Closed Subschemes of an affine scheme are determined by ideals $\mathfrak{a}\subseteq \Gamma(X,\mathcal{O}_X)$.
Consider the affine plane $\mathbb{A}^2=\text{Spec} k[x,y]$ then the ideal $(x,y)$ defines the origin as a closed point.
$\bf{Question\ 1:}$ What subschemes are defined by $(x^2,y)$ and $(x,y^2)$ ?
Some thoughts: The subscheme $(x^2,y)$ lies on the $x$-axis as $(y)\subseteq (x^2,y)$, thus in analogy with the idea that $(x^2)\subseteq k[x]$ defines an infinitesimal neighbourhood of the point $0$, we have that $(x^2,y)$ is the same infinitesimal neighbourhood of a point on a line but now embedded in the plane. Similarly, $(x,y^2)$ lies on the $y$ axis.
$\bf{Question\ 2:}$ Gives a closed subscheme $\mathfrak{a}$ can one determine a reduced irreducible subscheme on which it lies ?
Some more thoughts, the subscheme $(x^2,xy,y^2)$ is the infinitesimal neighbourhood of the origin in the plane. But what about $(x^2,y^2)$ ? It does not seem to lie on some closed subscheme.
$\bf{Question\ 3:}$ What geometric interpretation can we give to the closed subscheme defined by the ideal $(x^2,y^2)$ ?
Thanks in advance for sharing your thoughts.
$\bullet$ Your remarks on Question 1 are quite correct.
$\bullet \bullet$As to Question 2:
Neither the subscheme $V_1=V(x^2,y^2)\subset \mathbb A^2$ nor $V_2=V(x^2,xy,y^2)\subset \mathbb A^2$ can lie on a smooth curve $C$, whether that curve is embedded in $\mathbb A^2$ or not.
The reason is that the Zariski tangent space of the scheme $V_i$ (at its unique point!) is $2$- dimensional and thus is not a subspace of the $1$-dimensional Zariski tangent space of a smooth curve at any of its points $c\in C$.
However both of these schemes are subschemes of plenty of singular but reduced and integral curves: for example $V_1,V_2\subset V(y^2-x^3)\subset \mathbb A^2$.

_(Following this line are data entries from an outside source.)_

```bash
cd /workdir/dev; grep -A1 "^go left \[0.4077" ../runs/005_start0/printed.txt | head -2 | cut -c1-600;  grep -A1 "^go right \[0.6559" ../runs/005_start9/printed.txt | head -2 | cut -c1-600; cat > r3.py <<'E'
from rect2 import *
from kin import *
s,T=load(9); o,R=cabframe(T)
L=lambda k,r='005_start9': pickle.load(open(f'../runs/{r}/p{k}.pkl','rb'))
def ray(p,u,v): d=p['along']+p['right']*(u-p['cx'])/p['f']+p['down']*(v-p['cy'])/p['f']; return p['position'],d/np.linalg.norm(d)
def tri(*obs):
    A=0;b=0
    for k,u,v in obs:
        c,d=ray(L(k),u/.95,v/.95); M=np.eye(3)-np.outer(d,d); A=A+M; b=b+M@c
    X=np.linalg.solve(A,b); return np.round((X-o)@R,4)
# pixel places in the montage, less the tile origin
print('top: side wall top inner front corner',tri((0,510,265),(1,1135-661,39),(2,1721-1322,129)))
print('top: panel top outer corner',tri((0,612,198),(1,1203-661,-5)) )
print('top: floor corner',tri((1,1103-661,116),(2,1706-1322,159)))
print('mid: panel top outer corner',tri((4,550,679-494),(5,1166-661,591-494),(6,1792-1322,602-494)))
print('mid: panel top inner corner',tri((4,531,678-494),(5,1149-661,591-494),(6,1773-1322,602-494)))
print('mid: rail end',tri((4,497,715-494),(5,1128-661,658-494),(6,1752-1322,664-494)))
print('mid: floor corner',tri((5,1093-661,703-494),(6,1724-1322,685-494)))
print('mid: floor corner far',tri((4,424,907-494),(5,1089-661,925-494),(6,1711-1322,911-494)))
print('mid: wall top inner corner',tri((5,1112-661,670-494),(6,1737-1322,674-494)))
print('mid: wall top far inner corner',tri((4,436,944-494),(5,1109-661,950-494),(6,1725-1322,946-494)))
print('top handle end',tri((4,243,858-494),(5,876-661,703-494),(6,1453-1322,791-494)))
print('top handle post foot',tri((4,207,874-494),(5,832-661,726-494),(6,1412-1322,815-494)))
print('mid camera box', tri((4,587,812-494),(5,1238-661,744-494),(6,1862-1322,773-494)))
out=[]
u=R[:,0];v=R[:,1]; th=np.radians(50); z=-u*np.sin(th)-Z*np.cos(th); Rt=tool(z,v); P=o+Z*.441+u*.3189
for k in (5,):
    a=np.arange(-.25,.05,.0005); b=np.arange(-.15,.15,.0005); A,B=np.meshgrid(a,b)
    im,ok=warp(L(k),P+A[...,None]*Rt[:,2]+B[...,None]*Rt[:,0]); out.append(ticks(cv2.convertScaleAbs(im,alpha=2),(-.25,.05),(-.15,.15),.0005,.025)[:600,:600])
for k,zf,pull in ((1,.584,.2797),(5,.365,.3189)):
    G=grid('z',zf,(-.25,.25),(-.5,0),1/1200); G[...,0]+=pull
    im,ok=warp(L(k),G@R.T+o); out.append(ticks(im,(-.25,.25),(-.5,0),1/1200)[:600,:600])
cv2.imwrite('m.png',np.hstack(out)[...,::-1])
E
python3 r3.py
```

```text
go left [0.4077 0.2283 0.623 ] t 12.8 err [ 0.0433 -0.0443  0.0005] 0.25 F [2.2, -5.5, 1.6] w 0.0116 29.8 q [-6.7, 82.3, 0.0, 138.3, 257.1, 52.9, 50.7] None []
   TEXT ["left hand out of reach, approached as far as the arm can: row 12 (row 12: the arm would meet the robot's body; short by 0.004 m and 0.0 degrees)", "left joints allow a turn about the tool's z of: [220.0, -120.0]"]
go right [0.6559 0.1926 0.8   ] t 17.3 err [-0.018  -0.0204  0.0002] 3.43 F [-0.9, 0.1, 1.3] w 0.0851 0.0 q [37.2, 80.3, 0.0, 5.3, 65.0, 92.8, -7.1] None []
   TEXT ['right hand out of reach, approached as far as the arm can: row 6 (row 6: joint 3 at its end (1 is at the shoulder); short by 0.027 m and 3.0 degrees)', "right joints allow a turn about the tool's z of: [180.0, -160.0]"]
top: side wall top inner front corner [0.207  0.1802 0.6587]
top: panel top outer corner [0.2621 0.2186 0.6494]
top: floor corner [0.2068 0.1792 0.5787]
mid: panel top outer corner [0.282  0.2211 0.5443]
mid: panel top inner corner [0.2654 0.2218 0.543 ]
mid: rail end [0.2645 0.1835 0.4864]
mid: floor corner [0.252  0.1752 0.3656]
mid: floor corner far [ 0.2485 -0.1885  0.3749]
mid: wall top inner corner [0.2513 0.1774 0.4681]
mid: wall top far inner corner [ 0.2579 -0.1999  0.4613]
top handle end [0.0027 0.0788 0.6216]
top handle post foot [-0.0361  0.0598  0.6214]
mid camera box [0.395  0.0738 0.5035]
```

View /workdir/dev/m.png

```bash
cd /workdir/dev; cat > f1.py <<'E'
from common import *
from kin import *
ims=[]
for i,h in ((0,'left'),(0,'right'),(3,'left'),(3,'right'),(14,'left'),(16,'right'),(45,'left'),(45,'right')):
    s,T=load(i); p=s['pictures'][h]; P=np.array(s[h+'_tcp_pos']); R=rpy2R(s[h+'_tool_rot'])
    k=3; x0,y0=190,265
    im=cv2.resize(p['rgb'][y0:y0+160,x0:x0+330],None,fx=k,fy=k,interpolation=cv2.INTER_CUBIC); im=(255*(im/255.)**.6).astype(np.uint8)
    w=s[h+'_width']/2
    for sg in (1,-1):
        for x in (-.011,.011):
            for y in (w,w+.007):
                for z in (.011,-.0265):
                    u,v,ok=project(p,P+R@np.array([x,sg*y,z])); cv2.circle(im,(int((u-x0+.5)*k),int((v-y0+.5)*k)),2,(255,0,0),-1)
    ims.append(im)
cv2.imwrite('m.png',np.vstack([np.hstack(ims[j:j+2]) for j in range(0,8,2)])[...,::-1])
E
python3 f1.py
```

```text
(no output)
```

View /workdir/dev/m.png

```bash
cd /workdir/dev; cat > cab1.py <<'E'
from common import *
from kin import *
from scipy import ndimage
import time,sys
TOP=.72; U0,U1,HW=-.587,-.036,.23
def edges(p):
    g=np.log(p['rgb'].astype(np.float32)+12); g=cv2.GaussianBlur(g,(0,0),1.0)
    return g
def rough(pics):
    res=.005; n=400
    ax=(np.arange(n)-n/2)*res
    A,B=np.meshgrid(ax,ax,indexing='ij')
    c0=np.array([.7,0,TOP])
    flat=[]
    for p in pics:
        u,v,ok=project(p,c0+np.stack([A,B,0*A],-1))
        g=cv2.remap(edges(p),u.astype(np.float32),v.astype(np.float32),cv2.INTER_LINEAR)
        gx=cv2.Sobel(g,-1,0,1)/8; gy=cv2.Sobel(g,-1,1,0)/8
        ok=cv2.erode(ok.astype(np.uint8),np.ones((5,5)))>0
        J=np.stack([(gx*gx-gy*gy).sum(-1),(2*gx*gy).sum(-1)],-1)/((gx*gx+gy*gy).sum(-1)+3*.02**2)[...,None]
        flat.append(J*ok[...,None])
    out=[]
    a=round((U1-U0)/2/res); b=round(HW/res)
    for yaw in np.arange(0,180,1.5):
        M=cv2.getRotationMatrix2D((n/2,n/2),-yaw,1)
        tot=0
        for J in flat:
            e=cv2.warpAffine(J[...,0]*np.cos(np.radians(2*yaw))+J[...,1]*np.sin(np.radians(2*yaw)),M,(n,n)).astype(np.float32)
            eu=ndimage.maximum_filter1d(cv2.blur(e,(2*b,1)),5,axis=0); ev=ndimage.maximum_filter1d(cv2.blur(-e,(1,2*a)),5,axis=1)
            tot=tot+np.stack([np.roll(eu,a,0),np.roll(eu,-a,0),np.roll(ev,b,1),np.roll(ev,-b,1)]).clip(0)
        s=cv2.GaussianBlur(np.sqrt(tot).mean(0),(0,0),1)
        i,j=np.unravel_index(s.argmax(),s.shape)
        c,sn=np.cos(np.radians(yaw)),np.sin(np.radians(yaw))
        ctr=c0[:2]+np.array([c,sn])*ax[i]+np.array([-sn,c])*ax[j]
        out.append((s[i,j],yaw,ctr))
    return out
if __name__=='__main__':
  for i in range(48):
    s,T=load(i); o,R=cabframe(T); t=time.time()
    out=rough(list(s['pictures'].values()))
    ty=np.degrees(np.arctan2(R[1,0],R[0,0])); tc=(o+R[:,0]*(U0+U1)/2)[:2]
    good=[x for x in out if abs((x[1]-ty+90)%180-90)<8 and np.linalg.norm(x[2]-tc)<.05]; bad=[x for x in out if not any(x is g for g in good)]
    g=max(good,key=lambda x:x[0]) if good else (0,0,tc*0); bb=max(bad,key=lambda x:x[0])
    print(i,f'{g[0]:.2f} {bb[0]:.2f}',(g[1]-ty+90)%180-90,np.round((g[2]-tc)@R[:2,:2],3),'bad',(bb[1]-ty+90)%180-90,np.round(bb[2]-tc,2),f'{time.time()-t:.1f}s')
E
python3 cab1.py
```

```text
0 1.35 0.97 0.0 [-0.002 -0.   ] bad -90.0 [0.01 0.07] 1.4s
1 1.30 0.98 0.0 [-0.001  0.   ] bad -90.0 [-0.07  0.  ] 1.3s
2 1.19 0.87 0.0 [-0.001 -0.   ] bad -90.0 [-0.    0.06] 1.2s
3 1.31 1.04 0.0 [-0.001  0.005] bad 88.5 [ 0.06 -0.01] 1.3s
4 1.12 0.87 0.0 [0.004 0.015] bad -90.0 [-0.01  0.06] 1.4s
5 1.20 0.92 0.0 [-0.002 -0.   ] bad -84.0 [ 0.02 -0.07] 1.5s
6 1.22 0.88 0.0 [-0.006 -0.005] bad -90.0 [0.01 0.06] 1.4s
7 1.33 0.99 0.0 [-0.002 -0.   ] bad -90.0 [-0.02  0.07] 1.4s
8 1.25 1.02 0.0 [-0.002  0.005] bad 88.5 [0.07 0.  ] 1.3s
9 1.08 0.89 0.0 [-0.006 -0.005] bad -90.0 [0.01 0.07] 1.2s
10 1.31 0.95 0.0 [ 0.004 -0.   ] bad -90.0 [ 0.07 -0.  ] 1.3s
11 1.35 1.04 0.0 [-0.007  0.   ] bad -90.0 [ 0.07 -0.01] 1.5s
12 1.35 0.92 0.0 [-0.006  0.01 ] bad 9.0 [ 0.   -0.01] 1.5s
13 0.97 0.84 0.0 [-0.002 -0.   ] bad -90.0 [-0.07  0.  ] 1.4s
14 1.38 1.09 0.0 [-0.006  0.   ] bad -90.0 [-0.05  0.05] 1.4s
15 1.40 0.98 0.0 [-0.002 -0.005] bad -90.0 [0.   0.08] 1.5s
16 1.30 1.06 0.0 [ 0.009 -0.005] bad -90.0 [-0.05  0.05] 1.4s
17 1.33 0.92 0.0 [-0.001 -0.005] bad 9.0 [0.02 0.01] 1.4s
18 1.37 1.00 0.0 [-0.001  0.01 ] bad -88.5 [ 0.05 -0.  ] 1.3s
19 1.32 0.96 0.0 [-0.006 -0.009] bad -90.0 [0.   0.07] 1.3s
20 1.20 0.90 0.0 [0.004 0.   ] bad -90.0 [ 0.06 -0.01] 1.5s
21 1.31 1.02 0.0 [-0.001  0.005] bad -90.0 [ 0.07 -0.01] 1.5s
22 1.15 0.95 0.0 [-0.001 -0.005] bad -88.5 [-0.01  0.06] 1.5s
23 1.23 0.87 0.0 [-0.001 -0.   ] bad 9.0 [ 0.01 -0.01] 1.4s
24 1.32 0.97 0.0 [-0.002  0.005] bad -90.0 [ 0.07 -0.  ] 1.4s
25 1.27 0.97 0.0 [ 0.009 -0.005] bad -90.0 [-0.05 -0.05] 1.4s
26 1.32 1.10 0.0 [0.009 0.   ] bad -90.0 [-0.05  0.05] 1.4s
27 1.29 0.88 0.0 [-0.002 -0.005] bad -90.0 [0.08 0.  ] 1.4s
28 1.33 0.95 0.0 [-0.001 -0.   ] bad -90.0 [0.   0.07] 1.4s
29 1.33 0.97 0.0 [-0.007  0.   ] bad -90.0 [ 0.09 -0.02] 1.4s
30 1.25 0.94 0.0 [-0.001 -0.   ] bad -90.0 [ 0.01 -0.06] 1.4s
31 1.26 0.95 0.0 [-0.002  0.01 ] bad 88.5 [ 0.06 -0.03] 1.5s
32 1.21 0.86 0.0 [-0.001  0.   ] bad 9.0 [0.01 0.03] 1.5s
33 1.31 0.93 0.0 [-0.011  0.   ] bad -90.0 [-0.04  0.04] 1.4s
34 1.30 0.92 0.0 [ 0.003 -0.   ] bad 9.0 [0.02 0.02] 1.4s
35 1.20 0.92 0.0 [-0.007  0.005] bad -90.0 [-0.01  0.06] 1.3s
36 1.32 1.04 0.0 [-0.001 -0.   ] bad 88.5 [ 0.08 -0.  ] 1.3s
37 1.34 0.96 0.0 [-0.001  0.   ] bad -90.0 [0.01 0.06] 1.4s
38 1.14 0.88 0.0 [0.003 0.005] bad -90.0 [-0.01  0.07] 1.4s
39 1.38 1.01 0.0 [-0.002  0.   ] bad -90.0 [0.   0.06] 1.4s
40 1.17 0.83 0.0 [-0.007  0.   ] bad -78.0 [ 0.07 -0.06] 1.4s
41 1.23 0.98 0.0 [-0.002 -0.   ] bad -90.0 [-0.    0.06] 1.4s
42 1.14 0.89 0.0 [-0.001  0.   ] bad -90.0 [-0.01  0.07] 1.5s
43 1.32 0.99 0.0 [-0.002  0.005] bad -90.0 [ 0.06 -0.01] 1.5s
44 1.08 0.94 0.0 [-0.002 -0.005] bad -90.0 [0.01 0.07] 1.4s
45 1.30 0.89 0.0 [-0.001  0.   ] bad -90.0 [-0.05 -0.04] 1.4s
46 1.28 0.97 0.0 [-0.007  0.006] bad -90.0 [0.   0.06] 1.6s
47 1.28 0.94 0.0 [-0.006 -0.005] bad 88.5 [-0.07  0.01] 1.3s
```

$\bullet \bullet \bullet$ Question 3 has many answers.
The simplest might be that if you restrict some function $$F(X,Y)=a+bX+cY+dXY+eX^2+gY^2+\cdots\in \mathcal O( \mathbb A^2)=k[X,Y]$$ to $V_1$, you will obtain a function $$f(x,y)=a+bx+cy+dxy\in \mathcal O( V_1)=k[X,Y]/(X^2,Y^2)=k[x,y]$$ which remembers not only the value $F(0,0)=a$ of $F$ at the origin but also the derivative of $F$ in any direction: $$ \partial F_{(0,0)}(u,v)=bu+cv$$ Algebraic geometry is much closer to Advanced Calculus than is often realised!